Essential Playing Techniques
Welcome to a little mini-series addressing the all-important area of technique. Amps and fancy gear can only make you sound so good! The rest/most of it is in the hands! There are four techniques I went into here: vibrato, bends, slides and hammer-ons/pull-offs. These four techniques are the most important, common, expressive, and unique only to stringed instruments, and they give us our soul as guitarists! I’ve done each as it’s own video to make browsing easier. Have at it.
Technique #1: Vibrato
Vibrato is the regular pulsing (shaking) of a pitch. With the exception of classical vibrato (where is goes above and below) it consists of raising the original pitch and returning it to center. Vibrato can be done with the fingers or the wrist, the wrist being a more stable, preferred method in my opinion.
Technique #2: Bending
Bending is kick arse! Seriously though, SUPER expressive technique to have under the belt, and one of the hardest to get used to–that’s why we’re starting early! Like vibrato, bends can be done with the fingers or the wrist, the wrist being preferred for it’s control. Keep your thumb over the neck with a closed grip (think Hendrix’ style) and pivot your vibrato from that grip between the thumb and base of the first finger. Support the weight of the bend by using several fingers if at all possible. Study this video closely. Always know where the bend is going–what pitch are you bending to? Start with a half-step (single fret) bend, then move to a whole step.
Technique #3: Slides
What’s a slide? I dunno. HA! Just kidding! A slide is a technique that’s used to articulate a note. A good example would be moving between two different notes on the same string by picking the first note and sliding to the second without picking it. Slides can be done either by pivoting or position-shifting. Yeah, just watch the video and you’ll see what I mean.

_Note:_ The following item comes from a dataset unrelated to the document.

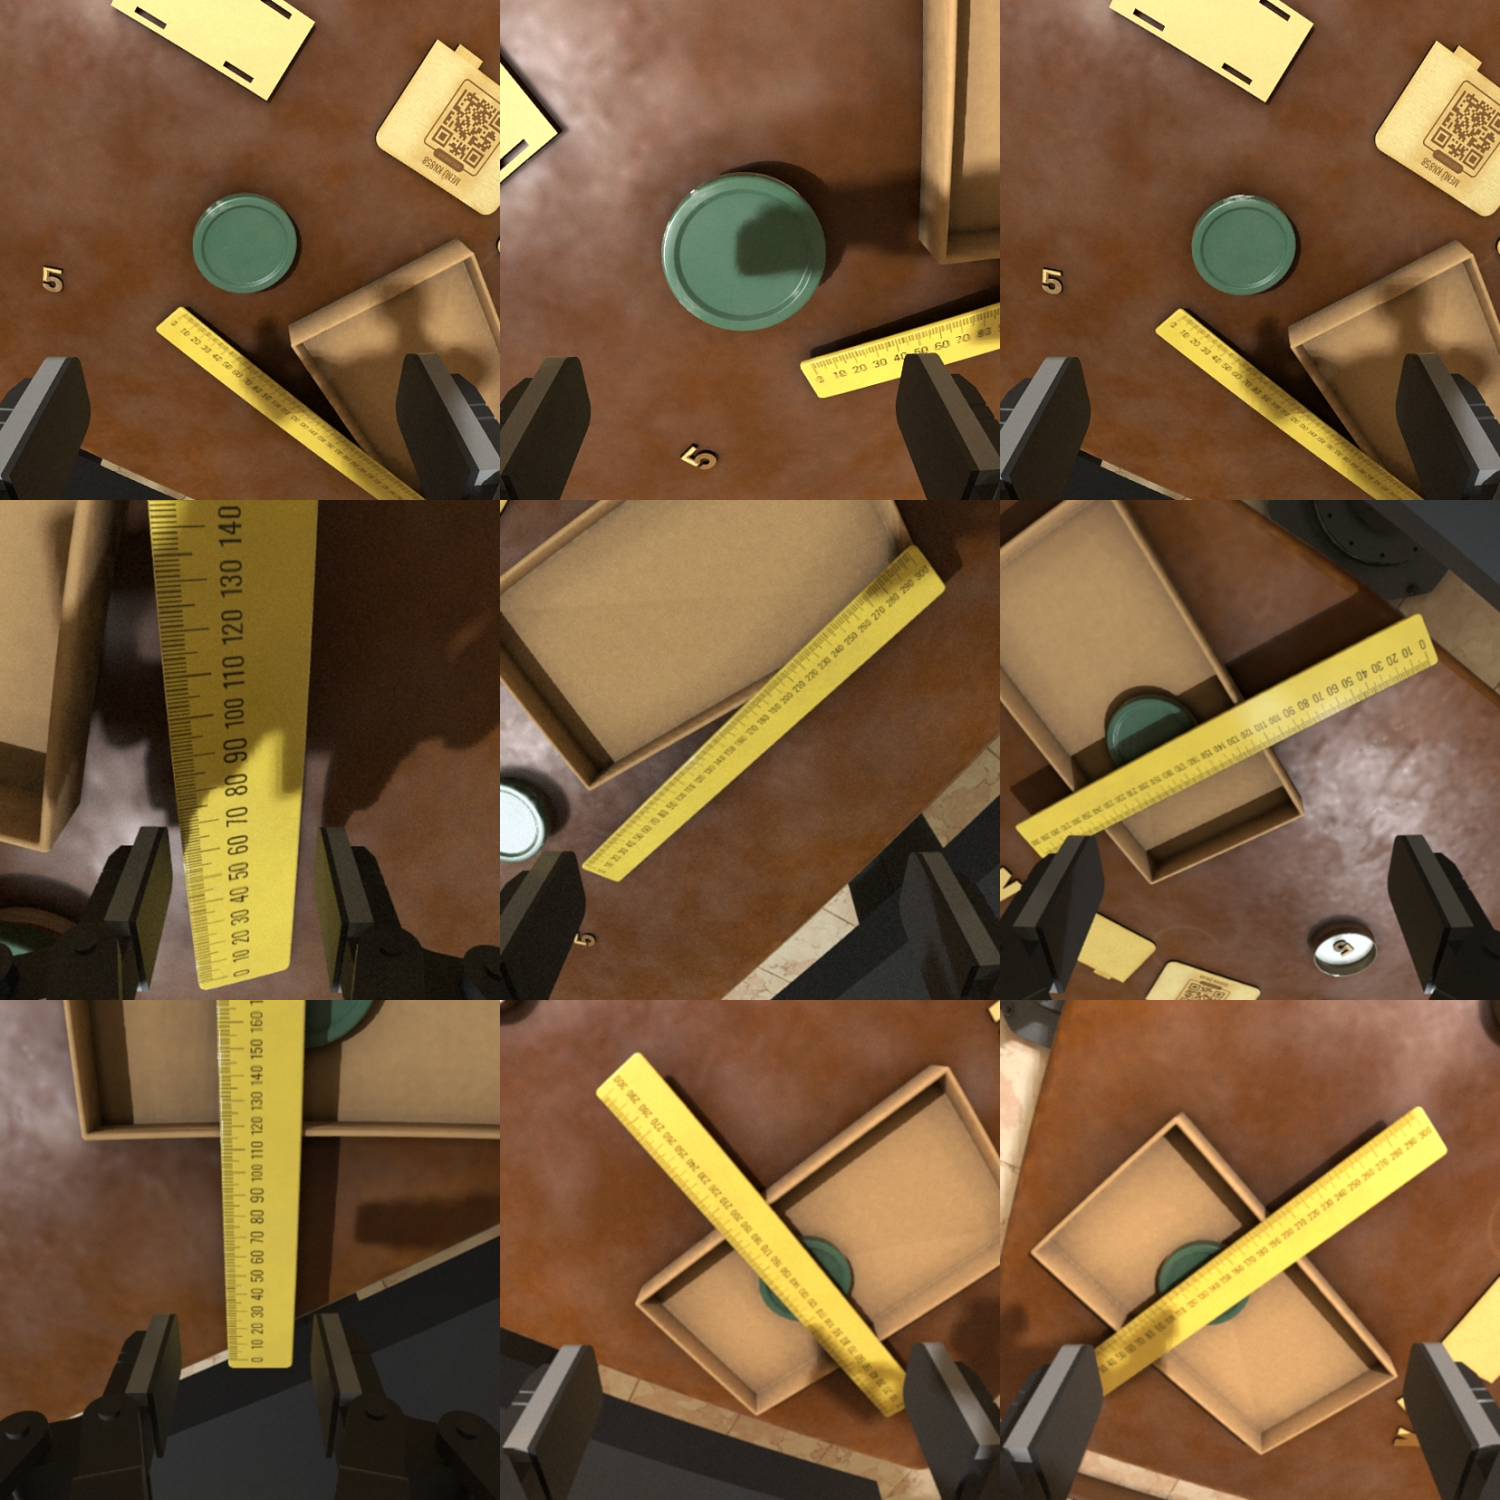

Technique #4: Hammer-ons/Pull-offs
Hammer-ons and pull-offs are very handy, expressive techniques for guitarists, and some of the easier techniques to get down. The idea is similar to a slide: you’re playing two notes, picking the first and either hammering-on or pulling-off into the second without picking it.
A basic hammer-on is preformed by picking the first note and “hammering” into a note on a higher fret on the same string. Hammer-ons can also be done without a note prior, hammering directly into the desired fret.
A pull off is done by “pulling-off” a fretted note to a note at a fret underneath it. The second note has to be fretted beforehand of course so this technique requires two fretting fingers to perform.